In the process of step S1204, the inference part 142 of the information processing apparatus 10 may correct the value of the standard power consumption with respect to the current surrounding environment of the apparatus 20A inferred in the process of step S1202 and employ the corrected value as the standard power consumption. In this case, the inference part 142 of the information processing apparatus 10 may, for example, infer the operation setting, using a value lower than the value of the inferred standard power consumption by a predetermined amount (for example, 5%) as an input. This makes it possible to infer such an operation setting as to cause the value of power consumption in the current surrounding environment of the apparatus 20A to be lower than the value of the standard power consumption in the environment by a predetermined amount.
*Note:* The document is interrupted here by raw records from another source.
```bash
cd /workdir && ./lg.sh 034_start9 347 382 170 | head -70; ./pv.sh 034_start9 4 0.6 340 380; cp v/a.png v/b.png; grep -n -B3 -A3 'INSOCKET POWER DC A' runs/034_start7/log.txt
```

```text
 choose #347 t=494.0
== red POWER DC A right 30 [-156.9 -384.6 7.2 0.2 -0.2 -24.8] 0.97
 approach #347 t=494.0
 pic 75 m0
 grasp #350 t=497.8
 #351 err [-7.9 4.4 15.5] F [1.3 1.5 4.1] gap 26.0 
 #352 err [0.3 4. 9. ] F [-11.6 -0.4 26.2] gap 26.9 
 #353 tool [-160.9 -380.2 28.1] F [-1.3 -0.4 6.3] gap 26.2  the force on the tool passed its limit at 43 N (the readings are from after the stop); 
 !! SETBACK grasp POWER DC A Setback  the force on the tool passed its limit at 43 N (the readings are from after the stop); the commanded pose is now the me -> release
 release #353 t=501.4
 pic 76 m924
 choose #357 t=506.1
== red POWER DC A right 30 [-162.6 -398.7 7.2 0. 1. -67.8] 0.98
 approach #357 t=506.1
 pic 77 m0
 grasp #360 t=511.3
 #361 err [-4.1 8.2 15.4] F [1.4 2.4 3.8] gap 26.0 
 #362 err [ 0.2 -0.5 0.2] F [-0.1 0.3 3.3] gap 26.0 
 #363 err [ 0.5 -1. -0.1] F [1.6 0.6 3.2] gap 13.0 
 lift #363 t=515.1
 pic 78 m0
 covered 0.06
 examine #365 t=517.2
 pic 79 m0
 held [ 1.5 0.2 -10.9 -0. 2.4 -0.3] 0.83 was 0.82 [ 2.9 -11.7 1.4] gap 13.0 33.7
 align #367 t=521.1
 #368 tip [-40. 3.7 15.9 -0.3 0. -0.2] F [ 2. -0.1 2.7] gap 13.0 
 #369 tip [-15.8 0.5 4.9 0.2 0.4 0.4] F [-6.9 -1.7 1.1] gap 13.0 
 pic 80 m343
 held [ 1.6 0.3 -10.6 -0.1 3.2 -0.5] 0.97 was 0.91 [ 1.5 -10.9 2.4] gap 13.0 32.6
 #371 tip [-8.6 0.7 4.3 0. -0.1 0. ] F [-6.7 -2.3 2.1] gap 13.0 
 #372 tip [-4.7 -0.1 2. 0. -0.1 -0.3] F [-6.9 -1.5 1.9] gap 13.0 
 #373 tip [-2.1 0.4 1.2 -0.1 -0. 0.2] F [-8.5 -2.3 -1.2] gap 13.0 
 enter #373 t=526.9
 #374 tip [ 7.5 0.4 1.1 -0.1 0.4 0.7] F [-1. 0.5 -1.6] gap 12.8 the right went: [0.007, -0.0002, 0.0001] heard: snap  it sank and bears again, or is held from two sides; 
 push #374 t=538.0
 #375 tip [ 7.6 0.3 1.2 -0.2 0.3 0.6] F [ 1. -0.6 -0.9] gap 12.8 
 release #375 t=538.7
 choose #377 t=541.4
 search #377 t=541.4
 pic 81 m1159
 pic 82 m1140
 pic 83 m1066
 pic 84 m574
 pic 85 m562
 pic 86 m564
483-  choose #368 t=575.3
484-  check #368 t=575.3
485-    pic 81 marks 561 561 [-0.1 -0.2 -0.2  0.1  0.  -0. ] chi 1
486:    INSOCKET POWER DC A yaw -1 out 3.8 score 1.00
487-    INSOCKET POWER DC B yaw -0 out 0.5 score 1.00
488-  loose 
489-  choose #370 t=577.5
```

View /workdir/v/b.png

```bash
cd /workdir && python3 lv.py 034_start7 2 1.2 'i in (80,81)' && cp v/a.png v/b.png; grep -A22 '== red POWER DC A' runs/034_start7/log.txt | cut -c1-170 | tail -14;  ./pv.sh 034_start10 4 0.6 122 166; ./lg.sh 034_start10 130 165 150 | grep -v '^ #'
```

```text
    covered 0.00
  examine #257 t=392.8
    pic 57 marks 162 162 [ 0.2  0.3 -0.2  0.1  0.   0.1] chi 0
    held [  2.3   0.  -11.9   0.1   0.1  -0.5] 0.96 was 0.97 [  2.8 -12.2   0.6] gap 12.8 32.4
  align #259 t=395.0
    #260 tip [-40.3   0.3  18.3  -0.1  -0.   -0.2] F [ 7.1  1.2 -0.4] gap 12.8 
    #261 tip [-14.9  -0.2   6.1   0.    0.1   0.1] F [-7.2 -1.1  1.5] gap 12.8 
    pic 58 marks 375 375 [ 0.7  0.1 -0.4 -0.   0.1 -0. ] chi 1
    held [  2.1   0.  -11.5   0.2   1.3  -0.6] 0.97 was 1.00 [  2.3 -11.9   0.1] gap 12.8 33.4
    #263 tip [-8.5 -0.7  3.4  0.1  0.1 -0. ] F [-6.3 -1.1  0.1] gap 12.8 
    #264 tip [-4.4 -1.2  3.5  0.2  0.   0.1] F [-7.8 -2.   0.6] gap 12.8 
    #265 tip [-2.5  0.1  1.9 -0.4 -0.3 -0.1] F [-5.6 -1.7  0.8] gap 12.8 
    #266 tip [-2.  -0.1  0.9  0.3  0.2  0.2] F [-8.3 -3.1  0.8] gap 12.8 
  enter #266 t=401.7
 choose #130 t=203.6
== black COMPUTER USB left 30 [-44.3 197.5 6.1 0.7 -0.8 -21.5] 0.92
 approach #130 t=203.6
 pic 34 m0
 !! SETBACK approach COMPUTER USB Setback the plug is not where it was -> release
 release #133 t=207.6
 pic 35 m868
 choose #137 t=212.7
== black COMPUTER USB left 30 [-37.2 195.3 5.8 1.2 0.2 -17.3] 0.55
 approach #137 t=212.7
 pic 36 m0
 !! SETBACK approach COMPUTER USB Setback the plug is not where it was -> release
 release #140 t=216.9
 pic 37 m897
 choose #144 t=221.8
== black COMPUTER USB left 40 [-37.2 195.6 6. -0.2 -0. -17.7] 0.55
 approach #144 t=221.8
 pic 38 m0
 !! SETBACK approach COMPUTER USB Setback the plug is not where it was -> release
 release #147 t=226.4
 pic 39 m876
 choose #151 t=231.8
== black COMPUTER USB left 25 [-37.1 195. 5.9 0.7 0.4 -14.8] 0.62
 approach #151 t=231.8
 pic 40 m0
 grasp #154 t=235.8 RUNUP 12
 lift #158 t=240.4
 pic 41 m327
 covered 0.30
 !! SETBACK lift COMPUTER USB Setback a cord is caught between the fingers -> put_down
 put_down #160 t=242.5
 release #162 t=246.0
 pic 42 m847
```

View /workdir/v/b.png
Furthermore, the inference part 142 of the information processing apparatus 10 may, for example, correct the value of the standard power consumption based on the value of the current power consumption of the apparatus 20A and the value of the inferred standard power consumption and use the corrected value as the standard power consumption. In this case, the inference part 142 of the information processing apparatus 10 may, for example, infer the operation setting, using a value greater than the value of the inferred standard power consumption by a predetermined mount as the value of the ratio of the value of the current power consumption of the apparatus 20A to the value of the inferred standard power consumption increases. In this case, for example, when the value of the current power consumption of the apparatus 20A is 1.2 times the value of the inferred standard power consumption, the inference part 142 of the information processing apparatus 10 may correct the value of the standard power consumption to 1.1 times the value that is the average of both values and use the corrected value. This makes it possible to infer such an energy-conserving operation setting as to relatively reduce a decrease in comfort for the user A of the apparatus 20A even when, for example, the user A favors a relatively non-energy-conserving operation setting because of a liking for cooling with relatively low set temperature, a liking for operation with a relatively low set airflow volume, or the like.
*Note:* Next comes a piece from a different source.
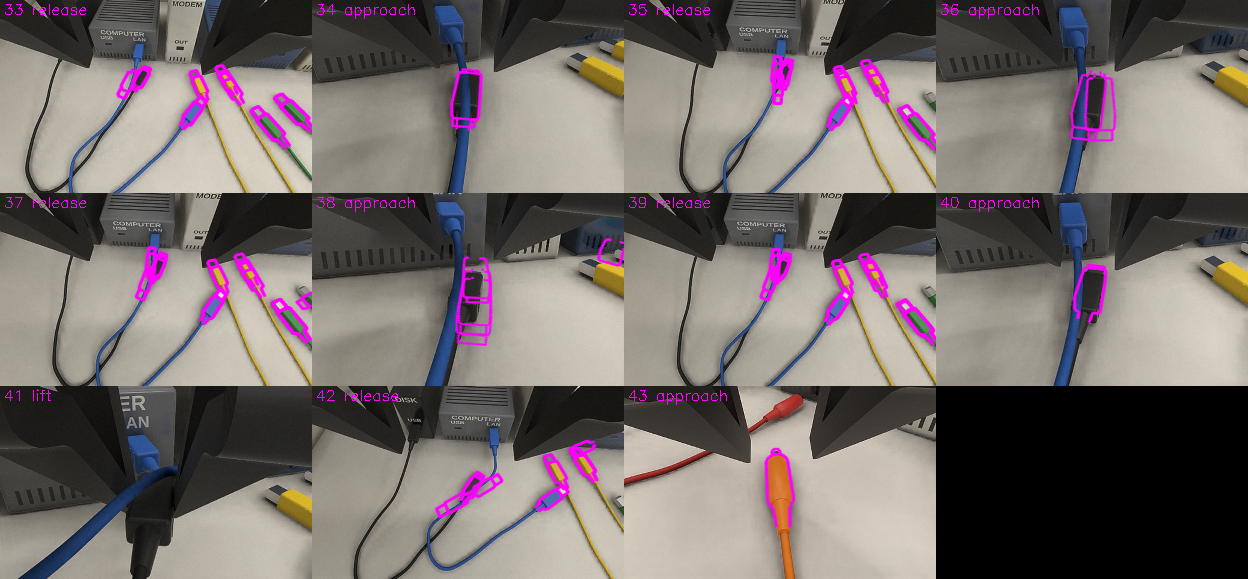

Next, the transmission and reception part 15 of the information processing apparatus 10 notify the user A of the apparatus 20A of information recommending the inferred operation setting (step S1205). Here, the transmission and reception part 15 of the information processing apparatus 10, for example, transmits information on the inferred operation setting to the terminal 30A, which is the pre-registered notification destination of the user A.

According to the example of FIG. 12, the transmission and reception part 15 of the information processing apparatus 10 causes standard power consumption 702 inferred with respect to the current surrounding environment of the apparatus 20A, information 703 indicating the current surrounding environment of the apparatus 20A, and current power consumption 704 of the apparatus 20A to be displayed in a notification contents display screen 701 on the terminal 30A. Furthermore, the transmission and reception part 15 of the information processing apparatus 10 causes standard power consumption 705 corrected and information 706 on the operation setting inferred in the process of step S1204, an “AI COLLECTIVE SETTING” button 707, and a “NO CHANGE” button 708 to be displayed on the terminal 30A.

In response to the depression of the “AI COLLECTIVE SETTING” button 707, the terminal 30A may, for example, transmit a control signal (remote control command) through radio communications using a wireless LAN or the like and reflect various settings included in the inferred operation setting in the apparatus 20A.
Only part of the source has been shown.